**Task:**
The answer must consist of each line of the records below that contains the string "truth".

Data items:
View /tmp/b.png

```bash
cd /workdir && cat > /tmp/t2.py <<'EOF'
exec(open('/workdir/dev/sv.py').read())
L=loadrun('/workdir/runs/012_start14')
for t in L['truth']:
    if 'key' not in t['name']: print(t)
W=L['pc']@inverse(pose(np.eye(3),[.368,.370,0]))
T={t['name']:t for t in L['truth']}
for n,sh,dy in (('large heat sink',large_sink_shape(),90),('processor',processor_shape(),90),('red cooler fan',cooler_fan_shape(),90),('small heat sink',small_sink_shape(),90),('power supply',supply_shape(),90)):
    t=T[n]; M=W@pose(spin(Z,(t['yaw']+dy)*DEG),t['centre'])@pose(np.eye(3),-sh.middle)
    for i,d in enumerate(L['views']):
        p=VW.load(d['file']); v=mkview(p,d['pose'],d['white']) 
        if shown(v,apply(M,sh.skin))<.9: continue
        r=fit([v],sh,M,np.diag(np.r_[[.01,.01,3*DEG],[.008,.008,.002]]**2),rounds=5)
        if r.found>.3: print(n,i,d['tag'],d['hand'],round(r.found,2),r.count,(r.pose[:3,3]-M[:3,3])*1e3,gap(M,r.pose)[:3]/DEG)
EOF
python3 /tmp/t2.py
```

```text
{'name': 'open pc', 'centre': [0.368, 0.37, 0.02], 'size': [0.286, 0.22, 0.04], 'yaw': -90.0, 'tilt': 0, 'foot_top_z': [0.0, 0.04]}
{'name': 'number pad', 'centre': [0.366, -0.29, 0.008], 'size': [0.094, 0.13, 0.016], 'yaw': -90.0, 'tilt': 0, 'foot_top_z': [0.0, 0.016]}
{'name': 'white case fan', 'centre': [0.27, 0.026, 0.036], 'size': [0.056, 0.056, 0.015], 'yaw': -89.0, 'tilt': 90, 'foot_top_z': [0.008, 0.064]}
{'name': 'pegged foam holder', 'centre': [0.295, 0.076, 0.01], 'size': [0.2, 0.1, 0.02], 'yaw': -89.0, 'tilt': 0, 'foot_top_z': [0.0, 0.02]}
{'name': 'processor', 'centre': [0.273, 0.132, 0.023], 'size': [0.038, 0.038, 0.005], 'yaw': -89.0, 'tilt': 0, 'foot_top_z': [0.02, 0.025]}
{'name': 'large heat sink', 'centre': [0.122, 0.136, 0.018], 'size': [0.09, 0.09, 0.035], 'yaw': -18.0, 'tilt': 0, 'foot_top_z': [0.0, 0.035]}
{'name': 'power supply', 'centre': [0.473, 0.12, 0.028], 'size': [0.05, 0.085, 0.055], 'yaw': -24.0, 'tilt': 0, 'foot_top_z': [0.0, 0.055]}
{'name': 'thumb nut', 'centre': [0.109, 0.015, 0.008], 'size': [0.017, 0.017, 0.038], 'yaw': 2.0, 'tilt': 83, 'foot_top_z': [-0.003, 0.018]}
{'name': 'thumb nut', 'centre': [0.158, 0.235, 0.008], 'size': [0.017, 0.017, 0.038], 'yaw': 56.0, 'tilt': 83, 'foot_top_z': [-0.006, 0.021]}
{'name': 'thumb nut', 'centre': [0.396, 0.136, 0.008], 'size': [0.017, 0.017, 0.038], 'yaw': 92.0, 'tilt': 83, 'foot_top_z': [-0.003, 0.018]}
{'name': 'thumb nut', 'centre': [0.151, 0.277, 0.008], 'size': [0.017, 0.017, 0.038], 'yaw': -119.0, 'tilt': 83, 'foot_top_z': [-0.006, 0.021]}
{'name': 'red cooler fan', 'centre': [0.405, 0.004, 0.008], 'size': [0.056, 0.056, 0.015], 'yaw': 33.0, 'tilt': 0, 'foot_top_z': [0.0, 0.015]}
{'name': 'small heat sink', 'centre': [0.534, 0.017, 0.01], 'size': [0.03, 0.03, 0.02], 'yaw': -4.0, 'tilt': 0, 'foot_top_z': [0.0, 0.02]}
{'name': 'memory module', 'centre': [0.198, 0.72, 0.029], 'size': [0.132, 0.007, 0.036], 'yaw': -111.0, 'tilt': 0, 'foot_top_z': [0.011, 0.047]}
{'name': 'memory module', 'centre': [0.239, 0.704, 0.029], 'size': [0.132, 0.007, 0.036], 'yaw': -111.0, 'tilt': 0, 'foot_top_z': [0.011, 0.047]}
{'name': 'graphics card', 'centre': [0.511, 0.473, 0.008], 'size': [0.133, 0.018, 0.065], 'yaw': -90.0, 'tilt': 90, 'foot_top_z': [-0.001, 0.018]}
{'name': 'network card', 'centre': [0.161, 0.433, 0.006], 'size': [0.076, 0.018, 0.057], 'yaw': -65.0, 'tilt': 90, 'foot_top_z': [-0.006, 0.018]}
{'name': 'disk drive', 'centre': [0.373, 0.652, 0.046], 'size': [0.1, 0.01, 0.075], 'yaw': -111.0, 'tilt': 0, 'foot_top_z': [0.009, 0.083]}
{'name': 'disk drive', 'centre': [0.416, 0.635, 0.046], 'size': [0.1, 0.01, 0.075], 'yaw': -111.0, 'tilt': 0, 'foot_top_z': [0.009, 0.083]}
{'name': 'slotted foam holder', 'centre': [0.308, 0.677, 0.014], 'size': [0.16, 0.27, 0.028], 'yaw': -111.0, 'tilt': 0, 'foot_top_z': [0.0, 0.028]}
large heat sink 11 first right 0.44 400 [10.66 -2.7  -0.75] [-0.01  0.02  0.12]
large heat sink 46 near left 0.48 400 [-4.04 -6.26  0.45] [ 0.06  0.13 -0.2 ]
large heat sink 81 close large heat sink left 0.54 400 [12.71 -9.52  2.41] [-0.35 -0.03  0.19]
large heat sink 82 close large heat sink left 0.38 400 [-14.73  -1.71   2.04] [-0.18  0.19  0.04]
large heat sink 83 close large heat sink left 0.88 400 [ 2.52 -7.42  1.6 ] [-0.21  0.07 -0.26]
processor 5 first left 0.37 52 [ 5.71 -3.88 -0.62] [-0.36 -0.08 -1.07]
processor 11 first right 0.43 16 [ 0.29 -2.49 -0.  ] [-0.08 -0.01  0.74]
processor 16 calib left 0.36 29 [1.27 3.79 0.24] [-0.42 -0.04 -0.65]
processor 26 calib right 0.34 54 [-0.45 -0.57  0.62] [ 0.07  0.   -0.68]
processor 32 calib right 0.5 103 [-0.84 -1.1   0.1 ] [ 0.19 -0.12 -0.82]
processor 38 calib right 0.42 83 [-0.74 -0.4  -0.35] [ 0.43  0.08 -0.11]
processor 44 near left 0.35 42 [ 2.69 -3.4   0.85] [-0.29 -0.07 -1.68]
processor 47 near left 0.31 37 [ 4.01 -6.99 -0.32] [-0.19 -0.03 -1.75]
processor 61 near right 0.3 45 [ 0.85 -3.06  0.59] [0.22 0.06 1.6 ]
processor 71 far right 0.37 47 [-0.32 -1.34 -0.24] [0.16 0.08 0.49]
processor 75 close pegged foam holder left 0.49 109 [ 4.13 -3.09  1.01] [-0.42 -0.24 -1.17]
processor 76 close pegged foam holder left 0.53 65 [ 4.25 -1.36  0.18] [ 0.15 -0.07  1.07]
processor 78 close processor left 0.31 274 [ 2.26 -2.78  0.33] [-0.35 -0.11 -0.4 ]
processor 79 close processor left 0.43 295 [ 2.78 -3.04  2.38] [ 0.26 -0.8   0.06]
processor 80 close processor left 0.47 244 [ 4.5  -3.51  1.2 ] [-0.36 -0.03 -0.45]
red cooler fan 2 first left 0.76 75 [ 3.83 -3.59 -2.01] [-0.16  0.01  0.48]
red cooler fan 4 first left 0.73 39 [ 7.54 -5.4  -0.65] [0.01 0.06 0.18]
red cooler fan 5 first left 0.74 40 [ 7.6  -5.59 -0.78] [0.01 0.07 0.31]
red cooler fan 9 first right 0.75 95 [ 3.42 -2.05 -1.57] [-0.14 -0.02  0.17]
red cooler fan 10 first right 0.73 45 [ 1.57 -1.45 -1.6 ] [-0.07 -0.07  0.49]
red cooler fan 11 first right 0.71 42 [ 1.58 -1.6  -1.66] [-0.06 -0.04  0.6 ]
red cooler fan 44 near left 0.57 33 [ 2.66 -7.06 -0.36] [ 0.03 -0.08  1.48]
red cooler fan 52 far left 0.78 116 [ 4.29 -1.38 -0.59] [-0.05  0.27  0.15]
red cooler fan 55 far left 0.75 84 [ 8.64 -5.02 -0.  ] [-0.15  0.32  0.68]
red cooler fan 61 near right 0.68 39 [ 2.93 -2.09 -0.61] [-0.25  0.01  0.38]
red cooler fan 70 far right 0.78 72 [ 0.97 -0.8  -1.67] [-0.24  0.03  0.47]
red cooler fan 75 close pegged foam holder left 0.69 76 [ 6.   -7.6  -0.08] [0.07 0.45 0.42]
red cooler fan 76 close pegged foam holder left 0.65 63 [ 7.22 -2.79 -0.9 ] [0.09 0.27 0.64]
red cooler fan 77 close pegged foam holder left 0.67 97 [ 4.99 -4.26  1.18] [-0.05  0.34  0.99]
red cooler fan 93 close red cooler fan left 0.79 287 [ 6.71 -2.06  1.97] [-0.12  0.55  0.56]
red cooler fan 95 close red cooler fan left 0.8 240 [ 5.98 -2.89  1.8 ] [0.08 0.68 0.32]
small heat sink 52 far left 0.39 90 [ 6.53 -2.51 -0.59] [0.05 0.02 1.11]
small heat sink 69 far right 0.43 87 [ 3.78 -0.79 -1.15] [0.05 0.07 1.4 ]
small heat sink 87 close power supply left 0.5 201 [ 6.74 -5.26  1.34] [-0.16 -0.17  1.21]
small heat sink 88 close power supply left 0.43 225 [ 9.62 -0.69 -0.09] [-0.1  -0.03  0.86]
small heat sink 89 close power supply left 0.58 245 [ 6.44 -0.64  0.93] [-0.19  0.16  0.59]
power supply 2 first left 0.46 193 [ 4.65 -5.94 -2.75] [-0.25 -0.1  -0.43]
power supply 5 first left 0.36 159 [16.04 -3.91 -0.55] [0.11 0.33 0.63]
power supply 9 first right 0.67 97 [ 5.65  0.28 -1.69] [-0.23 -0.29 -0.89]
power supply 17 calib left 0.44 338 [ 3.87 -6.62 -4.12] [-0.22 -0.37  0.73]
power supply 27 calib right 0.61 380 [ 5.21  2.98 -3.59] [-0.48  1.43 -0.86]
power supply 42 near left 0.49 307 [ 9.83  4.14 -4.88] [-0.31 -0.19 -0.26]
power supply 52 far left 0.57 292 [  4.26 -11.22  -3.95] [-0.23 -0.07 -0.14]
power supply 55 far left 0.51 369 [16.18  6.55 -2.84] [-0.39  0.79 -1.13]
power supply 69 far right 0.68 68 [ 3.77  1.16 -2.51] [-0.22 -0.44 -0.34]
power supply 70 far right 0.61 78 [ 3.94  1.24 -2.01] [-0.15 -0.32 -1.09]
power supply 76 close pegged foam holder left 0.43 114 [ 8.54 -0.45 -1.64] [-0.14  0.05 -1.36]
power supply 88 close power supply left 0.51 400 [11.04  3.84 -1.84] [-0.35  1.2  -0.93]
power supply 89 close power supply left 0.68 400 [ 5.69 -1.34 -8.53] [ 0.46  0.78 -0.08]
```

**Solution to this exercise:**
for t in L['truth']:
T={t['name']:t for t in L['truth']}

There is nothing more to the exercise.